Depending on a can of Redondo

I haven't posted here in a while.

And I have promised myself not to post about my momentary fits of displeasure of living in this sometimes-disatisfactory world. I decided to break this promise; I also voluntarily broke a promise of calling home every night the first time yesterday night. What should I tell them? That I wake up every morning not knowing who I am, that being sad and demoralised is now a regular state of my mind, that I feel frightened before every outfield training or exercise, scared of that insane 12km fast march in under 90 minutes, afraid that I have to do a technical handling test in the breaks between the oncoming 32km route march, and having the knowledge that I am going to fail my SOC test when I have to take it? I never had so many fears before. And when I did, I laughed them off, suffered tough training, and came out laughing again.
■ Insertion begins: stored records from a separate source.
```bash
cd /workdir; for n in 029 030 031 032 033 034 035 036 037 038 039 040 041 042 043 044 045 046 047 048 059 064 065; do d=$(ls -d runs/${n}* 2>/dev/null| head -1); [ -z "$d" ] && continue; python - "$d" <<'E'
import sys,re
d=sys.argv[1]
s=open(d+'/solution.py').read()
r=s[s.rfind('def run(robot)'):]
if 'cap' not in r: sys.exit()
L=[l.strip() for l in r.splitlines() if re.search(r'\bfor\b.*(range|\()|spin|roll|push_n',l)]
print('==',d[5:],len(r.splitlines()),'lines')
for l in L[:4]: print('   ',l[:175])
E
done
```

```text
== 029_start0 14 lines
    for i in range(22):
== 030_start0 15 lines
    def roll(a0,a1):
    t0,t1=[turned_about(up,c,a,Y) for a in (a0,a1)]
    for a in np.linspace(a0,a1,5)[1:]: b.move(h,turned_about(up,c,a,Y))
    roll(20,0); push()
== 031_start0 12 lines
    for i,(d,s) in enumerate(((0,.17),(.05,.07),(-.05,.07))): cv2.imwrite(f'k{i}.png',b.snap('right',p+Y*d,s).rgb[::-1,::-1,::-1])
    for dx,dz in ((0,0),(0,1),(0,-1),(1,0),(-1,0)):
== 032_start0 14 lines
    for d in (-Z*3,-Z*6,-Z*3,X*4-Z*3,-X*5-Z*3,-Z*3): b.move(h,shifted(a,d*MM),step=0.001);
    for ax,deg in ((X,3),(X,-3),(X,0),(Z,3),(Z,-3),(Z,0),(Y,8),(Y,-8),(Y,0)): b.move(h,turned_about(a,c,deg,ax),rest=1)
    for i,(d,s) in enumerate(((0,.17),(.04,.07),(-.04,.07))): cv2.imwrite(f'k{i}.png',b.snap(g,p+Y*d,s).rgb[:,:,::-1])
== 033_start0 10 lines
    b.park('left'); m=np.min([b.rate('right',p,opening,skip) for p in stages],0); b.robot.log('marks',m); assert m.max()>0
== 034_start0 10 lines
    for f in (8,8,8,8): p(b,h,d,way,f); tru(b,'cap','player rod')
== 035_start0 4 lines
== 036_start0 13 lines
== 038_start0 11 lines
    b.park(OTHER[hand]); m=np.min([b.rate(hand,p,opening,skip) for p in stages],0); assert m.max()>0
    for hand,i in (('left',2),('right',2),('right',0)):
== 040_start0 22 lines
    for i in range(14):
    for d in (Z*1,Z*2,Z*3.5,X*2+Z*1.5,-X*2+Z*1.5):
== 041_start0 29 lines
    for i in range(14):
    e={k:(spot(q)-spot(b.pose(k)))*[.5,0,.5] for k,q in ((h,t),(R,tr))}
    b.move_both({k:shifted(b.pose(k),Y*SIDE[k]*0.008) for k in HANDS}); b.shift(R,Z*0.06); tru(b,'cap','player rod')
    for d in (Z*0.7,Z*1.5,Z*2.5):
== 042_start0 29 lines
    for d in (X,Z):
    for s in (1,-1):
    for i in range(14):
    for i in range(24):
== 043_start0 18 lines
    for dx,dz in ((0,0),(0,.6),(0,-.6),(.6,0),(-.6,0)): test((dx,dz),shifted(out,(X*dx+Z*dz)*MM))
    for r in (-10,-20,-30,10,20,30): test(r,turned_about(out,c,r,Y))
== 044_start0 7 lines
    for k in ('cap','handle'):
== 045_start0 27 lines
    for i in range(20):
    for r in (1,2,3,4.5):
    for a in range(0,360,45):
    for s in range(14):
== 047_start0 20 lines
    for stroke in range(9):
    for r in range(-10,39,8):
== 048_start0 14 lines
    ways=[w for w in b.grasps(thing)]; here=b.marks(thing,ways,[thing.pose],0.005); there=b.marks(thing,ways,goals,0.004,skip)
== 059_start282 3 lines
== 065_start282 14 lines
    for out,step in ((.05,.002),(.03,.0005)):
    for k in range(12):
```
I feel alone, in this latest chapter of my life, and for the first time, I don't like this loneliness. The loneliness of the last man lagging far behind his fitter colleagues, the loneliness of not knowing where to go when there is nights out, the loneliness of a person fighting the loneliness itself.

Every now and then I think back to my childhood days, and I felt that I have gone back to being the young boy who stood wide-eyed, alone, in the middle of a vegetable farm store, with two dollars stuffed into his inside pocket but not knowing what to do, while everyone else swarmed the cashier or displays and bought a little of this and a little of that. After what seems like an eternity an over-40 years old man walked up and squeezed two dollars into his small hand and walked him near a sweet corn store, laughing heartily and pointing out to him some vegetables on display...

I guess that didn't make much sense to anyone reading it, but it feels like a large part of my memory and it makes me recall that some of this loneliness I am experiencing now has always been a part of me.

I don't really know what made me post this, but I think I wanted to leave a journal behind that someone can refer to in case something happens to me. I am a soldier right now, accidents happen all the time. The only thing that's stopping me from quitting is my family now.